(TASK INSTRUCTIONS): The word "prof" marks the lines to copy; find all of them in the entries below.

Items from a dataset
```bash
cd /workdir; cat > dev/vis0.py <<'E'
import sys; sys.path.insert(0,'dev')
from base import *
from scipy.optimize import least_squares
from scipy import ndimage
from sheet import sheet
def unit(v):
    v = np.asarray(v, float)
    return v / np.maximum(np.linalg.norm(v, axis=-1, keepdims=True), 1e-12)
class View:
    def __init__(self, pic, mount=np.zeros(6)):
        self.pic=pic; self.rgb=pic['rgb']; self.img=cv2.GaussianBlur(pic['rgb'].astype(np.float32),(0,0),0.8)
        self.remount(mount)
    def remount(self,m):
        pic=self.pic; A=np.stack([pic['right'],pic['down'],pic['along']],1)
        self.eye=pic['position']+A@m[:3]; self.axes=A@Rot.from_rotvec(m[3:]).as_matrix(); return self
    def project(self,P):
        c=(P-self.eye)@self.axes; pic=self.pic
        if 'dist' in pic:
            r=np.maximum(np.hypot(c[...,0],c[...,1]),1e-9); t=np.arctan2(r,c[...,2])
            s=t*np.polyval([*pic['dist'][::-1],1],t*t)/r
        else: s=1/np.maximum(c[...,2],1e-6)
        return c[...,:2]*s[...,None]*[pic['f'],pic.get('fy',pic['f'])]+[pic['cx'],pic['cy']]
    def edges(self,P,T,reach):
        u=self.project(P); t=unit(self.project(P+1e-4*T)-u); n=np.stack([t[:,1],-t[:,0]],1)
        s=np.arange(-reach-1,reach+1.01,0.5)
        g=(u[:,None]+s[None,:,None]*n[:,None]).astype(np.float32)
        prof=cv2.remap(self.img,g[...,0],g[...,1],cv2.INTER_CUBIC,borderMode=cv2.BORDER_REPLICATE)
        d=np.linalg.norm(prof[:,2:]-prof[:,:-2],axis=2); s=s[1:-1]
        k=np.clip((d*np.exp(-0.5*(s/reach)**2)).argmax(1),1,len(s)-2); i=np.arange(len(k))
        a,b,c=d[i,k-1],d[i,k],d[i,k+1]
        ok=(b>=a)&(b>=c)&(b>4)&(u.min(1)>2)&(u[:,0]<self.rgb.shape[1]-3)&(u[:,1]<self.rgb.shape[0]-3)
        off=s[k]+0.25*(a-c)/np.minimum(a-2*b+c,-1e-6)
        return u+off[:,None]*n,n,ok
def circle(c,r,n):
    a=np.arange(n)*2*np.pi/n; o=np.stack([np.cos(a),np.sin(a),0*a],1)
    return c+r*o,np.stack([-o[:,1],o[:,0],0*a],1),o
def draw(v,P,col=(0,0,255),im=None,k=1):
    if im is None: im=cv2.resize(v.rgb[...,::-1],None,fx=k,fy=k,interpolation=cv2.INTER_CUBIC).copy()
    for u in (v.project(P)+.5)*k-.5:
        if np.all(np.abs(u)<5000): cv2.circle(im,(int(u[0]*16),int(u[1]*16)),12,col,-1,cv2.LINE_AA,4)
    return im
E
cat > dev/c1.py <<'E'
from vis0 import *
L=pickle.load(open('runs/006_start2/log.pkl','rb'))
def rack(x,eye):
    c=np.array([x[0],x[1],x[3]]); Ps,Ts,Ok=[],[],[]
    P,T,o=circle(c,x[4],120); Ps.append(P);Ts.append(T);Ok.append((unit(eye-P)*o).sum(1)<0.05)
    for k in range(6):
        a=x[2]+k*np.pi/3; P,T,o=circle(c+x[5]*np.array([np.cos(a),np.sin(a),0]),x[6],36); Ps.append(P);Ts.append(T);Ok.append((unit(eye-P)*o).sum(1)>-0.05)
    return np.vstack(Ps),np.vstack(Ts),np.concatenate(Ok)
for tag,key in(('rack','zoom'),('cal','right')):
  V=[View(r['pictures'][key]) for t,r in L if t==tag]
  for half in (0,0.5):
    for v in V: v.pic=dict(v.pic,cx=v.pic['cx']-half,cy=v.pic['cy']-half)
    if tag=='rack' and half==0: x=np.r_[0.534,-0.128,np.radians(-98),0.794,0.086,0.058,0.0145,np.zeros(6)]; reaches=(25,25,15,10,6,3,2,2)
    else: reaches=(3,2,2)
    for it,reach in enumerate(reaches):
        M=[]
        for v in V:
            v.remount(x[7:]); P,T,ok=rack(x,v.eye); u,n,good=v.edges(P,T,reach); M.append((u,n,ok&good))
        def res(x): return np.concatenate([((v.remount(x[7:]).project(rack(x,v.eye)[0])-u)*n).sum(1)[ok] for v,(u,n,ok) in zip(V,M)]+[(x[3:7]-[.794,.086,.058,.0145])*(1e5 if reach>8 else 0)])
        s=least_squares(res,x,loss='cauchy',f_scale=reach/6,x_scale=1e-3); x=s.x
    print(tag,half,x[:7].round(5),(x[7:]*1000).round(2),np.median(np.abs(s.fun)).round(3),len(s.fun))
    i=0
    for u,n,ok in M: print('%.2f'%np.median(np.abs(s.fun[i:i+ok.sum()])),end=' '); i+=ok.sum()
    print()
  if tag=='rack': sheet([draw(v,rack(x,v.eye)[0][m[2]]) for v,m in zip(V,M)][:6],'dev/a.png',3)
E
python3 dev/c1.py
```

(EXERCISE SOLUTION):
        prof=cv2.remap(self.img,g[...,0],g[...,1],cv2.INTER_CUBIC,borderMode=cv2.BORDER_REPLICATE)
        d=np.linalg.norm(prof[:,2:]-prof[:,:-2],axis=2); s=s[1:-1]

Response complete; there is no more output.